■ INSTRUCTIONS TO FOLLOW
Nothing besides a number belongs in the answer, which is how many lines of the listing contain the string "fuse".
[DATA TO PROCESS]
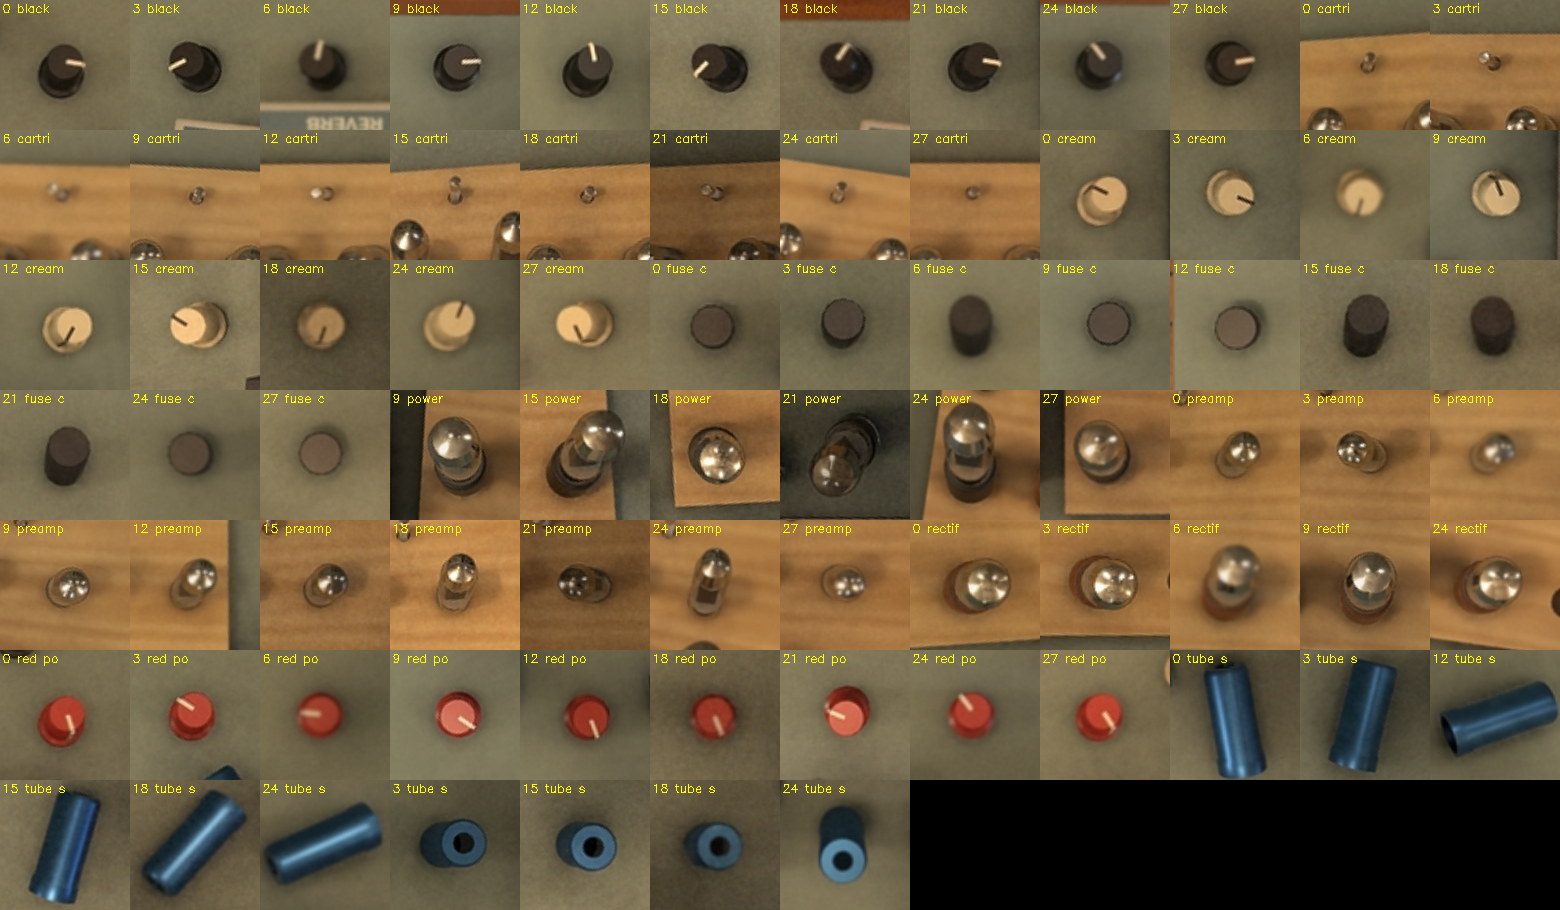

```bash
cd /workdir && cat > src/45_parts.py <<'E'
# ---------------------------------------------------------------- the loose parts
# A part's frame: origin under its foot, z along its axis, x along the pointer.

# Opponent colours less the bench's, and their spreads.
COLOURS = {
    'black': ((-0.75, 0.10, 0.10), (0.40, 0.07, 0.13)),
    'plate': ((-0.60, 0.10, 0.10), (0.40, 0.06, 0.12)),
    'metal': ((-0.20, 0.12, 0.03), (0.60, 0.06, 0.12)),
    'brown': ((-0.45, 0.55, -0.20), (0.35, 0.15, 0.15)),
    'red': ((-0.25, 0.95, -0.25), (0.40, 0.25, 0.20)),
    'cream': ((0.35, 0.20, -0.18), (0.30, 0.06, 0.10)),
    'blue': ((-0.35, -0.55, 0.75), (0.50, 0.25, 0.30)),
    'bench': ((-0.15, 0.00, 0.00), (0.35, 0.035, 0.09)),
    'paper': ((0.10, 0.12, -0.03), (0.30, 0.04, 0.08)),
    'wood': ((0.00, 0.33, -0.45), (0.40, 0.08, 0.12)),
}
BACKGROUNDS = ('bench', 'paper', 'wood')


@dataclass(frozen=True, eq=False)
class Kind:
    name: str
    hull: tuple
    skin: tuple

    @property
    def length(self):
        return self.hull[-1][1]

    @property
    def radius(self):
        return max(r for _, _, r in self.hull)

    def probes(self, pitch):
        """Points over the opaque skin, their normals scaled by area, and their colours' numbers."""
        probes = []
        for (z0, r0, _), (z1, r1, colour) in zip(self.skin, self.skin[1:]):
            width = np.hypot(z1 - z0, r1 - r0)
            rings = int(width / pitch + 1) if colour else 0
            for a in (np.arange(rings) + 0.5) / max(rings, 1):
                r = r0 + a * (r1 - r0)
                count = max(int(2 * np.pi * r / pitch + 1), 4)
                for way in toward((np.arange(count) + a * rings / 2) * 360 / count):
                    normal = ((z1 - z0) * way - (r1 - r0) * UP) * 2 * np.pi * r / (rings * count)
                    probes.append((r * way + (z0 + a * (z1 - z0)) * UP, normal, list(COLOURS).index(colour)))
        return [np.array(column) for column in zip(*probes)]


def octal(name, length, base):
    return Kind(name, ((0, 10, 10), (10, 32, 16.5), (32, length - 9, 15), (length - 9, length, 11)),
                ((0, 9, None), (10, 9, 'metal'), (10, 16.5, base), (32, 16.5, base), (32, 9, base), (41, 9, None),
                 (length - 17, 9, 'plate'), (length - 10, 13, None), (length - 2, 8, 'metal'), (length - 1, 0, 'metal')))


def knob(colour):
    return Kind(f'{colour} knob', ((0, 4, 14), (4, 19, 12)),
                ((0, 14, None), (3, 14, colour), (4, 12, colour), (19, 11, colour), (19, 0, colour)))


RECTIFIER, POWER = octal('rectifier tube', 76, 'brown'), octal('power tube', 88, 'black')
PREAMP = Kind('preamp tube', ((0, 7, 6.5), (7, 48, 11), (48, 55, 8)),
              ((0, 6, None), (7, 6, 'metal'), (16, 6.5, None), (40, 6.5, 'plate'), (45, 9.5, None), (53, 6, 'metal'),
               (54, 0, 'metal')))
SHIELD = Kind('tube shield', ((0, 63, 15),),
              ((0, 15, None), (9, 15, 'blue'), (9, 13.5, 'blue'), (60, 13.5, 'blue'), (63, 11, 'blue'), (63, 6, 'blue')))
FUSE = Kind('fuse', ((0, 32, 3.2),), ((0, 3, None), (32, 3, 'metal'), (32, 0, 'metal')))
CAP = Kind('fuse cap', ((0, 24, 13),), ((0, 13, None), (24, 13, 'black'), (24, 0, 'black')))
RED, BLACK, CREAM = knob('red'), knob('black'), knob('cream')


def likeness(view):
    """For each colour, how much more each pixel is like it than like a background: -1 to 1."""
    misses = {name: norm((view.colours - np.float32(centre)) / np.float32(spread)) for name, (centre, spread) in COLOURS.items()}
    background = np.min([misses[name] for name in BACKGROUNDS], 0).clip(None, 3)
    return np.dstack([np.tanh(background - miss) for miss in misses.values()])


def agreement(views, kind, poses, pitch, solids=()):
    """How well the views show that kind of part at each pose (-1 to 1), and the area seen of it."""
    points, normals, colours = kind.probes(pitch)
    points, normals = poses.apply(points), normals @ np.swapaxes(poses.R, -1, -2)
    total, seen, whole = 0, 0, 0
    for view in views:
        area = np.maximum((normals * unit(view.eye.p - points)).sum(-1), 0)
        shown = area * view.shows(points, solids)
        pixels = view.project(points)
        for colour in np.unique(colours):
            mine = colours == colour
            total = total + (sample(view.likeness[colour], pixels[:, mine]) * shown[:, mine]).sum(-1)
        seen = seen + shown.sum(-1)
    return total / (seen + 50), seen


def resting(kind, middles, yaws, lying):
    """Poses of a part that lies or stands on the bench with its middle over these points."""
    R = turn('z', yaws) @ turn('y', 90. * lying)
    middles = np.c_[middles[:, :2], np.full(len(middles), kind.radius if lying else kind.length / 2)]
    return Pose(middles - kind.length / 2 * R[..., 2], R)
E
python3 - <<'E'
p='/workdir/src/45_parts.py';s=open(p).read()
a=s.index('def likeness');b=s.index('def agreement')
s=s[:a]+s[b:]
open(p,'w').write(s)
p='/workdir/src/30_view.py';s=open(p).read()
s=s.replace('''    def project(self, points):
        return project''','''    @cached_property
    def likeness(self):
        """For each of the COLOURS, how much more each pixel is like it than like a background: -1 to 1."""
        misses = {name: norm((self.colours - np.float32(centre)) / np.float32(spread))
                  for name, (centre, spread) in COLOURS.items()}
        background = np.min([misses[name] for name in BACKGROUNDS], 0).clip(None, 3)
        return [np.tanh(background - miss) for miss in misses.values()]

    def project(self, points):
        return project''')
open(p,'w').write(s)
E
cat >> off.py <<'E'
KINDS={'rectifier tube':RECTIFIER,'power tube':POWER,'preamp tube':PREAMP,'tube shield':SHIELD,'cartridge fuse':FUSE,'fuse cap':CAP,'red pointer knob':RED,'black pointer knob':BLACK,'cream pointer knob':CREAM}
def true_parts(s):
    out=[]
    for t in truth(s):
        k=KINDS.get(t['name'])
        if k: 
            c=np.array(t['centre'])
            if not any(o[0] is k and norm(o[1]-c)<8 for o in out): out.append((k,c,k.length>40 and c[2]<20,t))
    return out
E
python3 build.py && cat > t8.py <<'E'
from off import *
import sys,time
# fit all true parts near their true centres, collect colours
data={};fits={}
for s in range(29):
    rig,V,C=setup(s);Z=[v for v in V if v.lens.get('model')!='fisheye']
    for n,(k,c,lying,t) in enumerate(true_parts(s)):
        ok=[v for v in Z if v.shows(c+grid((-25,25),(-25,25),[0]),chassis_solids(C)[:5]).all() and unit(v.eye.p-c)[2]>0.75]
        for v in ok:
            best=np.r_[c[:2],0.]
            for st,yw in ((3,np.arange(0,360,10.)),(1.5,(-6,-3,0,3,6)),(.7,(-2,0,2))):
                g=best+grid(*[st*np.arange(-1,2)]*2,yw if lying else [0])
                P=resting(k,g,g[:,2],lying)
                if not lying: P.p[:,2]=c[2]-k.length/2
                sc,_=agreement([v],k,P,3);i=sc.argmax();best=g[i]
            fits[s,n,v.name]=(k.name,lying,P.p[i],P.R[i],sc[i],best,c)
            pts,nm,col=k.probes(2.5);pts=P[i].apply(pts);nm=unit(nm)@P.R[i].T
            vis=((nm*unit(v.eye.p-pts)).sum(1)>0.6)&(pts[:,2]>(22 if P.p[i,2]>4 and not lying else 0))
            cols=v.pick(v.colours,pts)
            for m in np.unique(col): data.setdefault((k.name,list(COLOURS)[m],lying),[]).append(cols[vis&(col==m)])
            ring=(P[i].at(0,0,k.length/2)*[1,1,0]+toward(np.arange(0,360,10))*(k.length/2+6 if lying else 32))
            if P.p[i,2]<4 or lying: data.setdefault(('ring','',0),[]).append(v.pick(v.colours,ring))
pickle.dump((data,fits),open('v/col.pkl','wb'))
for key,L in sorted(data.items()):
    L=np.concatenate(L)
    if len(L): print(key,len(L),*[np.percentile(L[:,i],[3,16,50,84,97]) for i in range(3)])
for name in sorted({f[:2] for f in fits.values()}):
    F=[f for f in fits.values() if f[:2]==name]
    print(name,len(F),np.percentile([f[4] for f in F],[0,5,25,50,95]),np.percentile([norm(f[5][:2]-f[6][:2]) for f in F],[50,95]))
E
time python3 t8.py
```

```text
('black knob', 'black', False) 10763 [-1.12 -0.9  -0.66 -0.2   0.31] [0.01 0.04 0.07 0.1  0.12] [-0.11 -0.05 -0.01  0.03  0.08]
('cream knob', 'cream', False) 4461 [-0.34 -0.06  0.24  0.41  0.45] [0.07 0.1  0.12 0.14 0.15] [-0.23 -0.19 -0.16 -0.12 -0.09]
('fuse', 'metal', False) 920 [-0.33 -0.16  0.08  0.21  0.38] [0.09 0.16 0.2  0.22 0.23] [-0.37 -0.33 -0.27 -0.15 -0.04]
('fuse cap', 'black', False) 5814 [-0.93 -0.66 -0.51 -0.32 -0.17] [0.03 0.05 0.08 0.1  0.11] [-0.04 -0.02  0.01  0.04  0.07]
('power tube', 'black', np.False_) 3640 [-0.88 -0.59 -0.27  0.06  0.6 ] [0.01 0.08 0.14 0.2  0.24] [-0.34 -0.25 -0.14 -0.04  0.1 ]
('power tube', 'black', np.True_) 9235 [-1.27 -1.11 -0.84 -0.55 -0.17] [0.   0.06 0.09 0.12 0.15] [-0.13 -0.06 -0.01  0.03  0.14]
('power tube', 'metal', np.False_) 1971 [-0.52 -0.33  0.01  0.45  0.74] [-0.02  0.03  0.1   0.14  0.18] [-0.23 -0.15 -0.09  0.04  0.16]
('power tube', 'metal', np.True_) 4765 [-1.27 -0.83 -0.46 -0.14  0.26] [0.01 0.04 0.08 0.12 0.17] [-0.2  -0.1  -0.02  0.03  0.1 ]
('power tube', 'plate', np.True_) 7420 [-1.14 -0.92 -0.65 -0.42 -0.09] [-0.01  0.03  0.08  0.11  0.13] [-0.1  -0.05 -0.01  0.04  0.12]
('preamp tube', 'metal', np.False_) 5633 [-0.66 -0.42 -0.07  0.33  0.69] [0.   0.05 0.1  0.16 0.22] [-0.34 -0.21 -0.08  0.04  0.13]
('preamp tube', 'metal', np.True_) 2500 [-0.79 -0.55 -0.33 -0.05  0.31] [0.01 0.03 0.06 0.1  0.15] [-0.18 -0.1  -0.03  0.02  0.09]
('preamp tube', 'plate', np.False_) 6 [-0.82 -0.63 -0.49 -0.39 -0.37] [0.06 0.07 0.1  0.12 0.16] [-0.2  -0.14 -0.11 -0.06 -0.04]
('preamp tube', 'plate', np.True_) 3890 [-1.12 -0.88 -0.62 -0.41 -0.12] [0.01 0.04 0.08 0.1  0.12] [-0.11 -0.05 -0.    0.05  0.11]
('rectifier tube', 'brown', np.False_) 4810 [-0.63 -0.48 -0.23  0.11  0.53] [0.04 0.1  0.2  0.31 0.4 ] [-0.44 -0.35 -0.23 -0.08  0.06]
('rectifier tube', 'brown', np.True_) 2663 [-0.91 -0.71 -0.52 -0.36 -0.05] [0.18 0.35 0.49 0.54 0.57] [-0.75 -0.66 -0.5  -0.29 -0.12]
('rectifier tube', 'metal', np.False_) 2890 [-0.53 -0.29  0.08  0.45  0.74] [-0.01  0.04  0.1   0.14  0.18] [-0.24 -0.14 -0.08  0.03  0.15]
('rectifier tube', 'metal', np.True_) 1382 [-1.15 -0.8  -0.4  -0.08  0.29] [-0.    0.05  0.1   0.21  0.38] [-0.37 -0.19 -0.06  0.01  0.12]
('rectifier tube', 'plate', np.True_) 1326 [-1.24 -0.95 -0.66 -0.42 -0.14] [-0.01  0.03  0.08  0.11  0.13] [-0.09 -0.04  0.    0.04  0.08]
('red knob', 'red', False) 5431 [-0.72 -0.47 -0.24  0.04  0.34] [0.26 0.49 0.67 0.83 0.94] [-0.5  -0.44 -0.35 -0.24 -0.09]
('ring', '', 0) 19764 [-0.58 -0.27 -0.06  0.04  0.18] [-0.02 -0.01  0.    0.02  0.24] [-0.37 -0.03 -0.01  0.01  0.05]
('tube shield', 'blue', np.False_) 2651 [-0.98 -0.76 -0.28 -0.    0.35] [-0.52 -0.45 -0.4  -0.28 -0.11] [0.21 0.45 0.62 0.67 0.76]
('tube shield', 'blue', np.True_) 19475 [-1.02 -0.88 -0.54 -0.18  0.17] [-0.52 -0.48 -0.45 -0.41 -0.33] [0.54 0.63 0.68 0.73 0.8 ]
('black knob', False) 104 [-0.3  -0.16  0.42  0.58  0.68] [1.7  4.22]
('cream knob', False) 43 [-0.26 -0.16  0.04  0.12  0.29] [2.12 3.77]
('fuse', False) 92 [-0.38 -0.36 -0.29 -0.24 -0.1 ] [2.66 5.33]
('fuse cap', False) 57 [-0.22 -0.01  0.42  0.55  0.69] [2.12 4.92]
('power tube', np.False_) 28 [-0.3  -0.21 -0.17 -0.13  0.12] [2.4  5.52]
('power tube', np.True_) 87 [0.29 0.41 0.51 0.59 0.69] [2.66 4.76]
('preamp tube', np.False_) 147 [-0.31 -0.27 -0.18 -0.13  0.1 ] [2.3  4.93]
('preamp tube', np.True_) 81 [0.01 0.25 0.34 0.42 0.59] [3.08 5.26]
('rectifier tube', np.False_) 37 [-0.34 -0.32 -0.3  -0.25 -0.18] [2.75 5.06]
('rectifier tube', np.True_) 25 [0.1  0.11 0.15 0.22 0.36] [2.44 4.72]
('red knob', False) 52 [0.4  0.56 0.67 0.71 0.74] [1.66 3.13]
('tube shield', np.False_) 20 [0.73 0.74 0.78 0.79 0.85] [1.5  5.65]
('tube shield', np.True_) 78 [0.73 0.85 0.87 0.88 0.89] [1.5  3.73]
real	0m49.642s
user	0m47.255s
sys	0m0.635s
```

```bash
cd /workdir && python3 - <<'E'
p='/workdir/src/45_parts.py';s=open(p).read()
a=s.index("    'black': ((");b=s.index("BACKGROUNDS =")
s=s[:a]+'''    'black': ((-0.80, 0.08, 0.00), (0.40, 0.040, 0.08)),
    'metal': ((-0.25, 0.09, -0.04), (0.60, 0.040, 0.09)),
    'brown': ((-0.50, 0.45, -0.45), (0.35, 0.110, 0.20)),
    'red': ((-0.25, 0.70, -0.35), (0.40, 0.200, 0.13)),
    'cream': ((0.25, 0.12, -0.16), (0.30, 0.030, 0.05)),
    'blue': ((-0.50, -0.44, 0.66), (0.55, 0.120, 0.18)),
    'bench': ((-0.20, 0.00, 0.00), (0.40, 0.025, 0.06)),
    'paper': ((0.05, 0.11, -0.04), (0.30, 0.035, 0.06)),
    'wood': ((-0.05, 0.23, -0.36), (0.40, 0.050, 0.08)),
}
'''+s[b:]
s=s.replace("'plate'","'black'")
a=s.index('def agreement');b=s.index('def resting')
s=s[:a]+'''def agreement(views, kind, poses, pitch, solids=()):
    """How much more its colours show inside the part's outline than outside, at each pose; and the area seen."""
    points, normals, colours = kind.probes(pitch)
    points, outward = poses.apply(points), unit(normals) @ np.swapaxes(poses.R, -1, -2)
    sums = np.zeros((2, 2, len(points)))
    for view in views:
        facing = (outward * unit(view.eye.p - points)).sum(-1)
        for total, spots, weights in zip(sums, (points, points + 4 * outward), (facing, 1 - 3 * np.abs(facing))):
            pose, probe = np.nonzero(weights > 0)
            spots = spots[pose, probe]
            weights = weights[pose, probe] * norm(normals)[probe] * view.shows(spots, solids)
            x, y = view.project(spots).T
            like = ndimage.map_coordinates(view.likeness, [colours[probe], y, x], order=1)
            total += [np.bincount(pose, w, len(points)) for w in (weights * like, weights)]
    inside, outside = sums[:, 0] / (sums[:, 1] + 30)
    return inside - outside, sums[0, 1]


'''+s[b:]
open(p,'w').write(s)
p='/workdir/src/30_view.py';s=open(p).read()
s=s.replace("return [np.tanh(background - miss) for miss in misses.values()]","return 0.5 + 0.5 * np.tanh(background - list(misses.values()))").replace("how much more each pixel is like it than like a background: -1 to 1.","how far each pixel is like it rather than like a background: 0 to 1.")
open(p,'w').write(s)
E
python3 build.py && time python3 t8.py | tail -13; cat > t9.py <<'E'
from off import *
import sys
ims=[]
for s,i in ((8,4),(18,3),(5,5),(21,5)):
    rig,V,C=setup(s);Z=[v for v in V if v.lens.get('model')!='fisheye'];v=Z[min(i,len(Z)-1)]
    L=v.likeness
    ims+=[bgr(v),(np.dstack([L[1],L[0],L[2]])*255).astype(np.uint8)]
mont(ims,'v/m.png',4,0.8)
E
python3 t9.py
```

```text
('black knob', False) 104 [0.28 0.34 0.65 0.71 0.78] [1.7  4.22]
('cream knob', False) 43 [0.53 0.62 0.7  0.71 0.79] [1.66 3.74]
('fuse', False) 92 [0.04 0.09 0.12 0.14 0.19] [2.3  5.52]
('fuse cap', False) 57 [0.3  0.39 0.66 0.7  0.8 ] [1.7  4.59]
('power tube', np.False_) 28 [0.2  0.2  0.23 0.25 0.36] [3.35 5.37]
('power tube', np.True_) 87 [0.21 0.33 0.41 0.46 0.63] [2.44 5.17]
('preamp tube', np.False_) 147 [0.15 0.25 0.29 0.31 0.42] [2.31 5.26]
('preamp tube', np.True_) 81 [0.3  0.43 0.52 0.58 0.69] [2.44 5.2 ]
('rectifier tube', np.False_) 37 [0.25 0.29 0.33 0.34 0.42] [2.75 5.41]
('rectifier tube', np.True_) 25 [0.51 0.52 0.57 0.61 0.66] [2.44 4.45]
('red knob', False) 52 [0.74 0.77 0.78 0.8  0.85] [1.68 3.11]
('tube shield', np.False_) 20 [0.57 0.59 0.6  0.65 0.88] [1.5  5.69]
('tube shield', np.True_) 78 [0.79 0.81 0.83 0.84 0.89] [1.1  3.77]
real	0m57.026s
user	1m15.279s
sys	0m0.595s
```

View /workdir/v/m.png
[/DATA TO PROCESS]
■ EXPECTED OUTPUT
9